今回のテレビ報道でも、重力波研究者が「腕をぶるんぶるん回せば重力波が出るんですよ」というようなことを言っていました。
ただし、どうもそれには膨大な回数を回す必要があるらしい。
この本には、こんなくだりがあります。
「重さ10kgのダンベルを1mの半径で毎秒降り回したとしても、重力波としての最小単位のエネルギー(重力子のエネルギー)を放出するのに500万年かかってしまう計算になる」
もうちょっと冗舌にならなければ、重力波は送信されませんね。
  • by 尾関章
  • 2016/02/19 7:51 PM
尾関さん

「重力波初観測」の報に接して私の心に浮かんだのは、壮大な宇宙のブラックホールではなく、なぜか、自分の舌と唇。

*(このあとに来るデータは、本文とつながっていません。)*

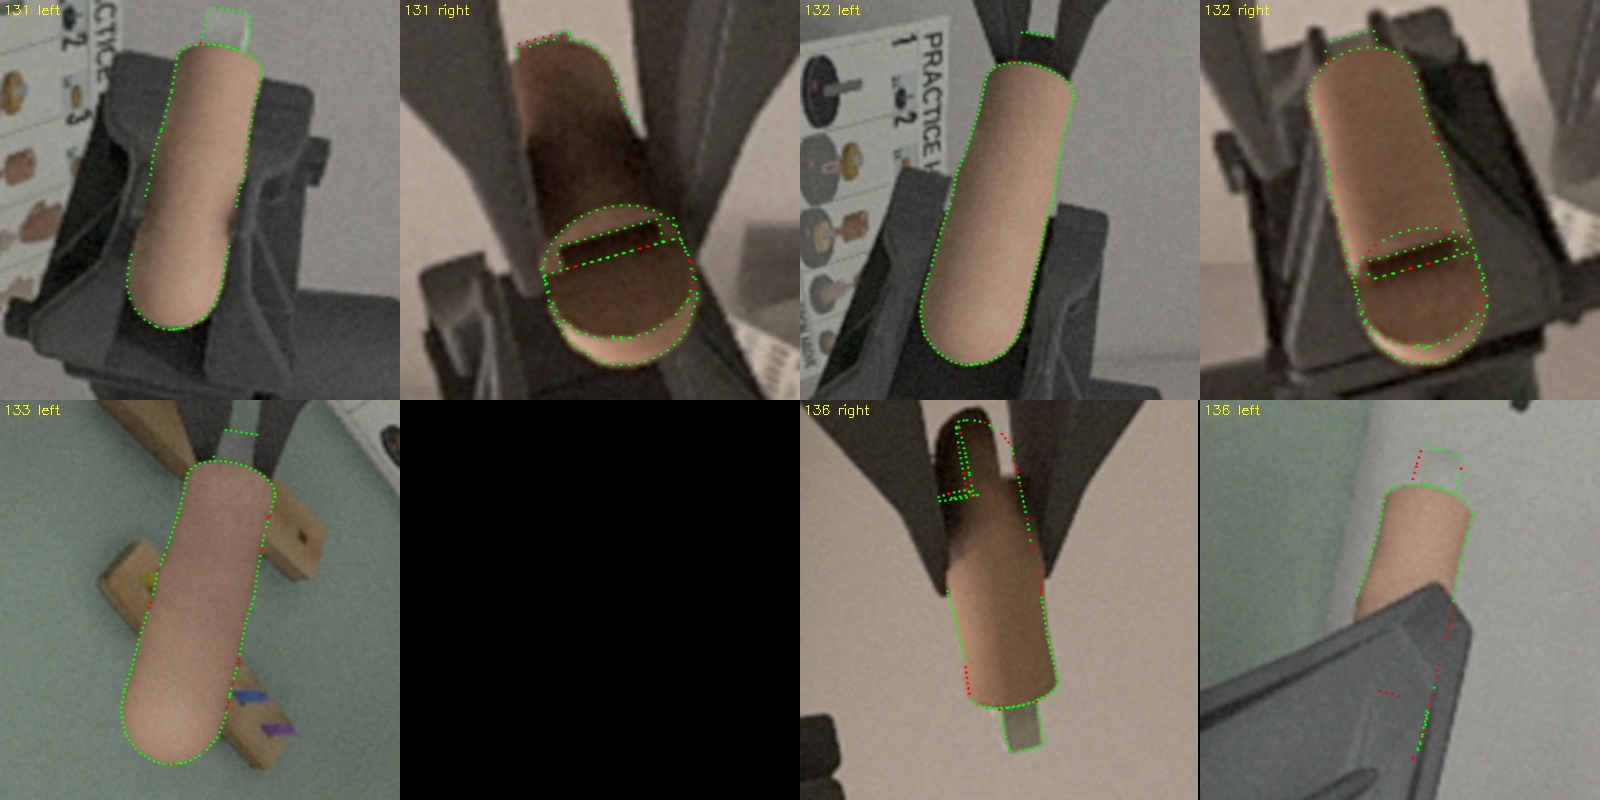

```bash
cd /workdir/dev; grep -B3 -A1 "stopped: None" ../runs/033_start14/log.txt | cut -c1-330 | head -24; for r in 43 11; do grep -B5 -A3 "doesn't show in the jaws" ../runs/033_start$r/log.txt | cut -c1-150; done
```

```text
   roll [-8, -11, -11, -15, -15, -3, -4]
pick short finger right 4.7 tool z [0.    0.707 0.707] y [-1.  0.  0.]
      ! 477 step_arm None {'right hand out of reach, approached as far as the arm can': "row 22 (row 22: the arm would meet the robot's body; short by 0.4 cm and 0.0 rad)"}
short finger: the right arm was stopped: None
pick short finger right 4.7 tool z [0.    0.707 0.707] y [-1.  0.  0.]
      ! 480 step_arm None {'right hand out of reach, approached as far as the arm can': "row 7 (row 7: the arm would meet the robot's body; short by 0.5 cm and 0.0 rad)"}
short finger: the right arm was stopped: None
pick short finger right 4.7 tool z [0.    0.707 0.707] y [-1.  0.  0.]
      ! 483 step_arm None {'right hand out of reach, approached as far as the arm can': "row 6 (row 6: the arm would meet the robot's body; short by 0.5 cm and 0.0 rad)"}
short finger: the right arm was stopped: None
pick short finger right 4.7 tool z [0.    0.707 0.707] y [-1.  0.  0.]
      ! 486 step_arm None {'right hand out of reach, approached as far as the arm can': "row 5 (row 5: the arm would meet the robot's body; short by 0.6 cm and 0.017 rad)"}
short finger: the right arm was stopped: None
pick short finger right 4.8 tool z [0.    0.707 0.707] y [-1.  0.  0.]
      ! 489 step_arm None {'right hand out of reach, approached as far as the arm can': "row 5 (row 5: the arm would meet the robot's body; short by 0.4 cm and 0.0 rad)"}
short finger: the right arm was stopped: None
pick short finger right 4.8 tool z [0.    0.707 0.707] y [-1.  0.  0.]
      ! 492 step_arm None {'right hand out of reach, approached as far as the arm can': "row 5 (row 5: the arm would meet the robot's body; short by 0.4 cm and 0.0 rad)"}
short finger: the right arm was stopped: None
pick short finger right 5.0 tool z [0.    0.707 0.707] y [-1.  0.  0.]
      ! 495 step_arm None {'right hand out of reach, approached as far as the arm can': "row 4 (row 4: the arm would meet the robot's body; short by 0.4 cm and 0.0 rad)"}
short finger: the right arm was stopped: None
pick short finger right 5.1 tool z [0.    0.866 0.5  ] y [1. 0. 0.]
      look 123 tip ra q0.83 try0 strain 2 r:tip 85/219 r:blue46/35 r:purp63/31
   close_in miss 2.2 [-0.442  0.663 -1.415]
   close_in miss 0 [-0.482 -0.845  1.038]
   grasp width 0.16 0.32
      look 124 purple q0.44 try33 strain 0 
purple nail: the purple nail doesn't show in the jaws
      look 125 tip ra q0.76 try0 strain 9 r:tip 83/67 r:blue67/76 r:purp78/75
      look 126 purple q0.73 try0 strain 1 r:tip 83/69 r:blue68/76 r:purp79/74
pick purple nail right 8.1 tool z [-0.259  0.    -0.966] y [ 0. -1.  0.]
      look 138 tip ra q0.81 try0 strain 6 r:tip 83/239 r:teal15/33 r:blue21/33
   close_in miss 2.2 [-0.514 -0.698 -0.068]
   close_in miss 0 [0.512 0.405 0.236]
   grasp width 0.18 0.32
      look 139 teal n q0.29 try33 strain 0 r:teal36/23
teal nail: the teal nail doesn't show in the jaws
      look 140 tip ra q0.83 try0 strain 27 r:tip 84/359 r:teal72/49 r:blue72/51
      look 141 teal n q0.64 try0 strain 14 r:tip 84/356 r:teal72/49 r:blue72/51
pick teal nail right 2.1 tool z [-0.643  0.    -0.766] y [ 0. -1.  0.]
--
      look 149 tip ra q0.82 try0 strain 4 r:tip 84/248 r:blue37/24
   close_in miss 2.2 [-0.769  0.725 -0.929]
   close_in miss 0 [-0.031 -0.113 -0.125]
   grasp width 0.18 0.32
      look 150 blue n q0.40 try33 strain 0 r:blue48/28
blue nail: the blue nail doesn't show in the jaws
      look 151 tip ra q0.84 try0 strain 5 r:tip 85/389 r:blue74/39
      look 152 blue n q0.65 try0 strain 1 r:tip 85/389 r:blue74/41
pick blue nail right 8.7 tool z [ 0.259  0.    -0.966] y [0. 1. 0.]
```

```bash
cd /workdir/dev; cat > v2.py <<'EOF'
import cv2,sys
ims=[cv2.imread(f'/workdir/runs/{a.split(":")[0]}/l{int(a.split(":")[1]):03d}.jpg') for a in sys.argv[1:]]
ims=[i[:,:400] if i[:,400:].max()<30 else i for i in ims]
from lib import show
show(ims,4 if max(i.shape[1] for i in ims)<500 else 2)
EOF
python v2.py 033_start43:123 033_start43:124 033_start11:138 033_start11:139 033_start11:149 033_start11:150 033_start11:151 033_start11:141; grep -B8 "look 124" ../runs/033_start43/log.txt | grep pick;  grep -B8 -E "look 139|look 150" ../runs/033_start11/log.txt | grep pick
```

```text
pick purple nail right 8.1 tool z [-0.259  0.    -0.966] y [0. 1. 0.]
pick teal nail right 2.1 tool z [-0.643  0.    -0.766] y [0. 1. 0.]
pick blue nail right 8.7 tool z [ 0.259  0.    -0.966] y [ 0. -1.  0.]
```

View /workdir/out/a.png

私の舌と唇にも質量がある。そして、私が喋るときに運動を行う。であるとすれば、微弱という言葉では到底表現できないほどにわずかであっても、私の口から重力波が宇宙に放たれていることになるのか?それも光速でどこまでも進んでいくのか?
宇宙のどこかにこの重力波を意味として解析できる文明があるとすれば、私の発言は全て聴かれていることになる。これからは少し口数を少なくしようか、などとも考えさせてくれたニュースでした。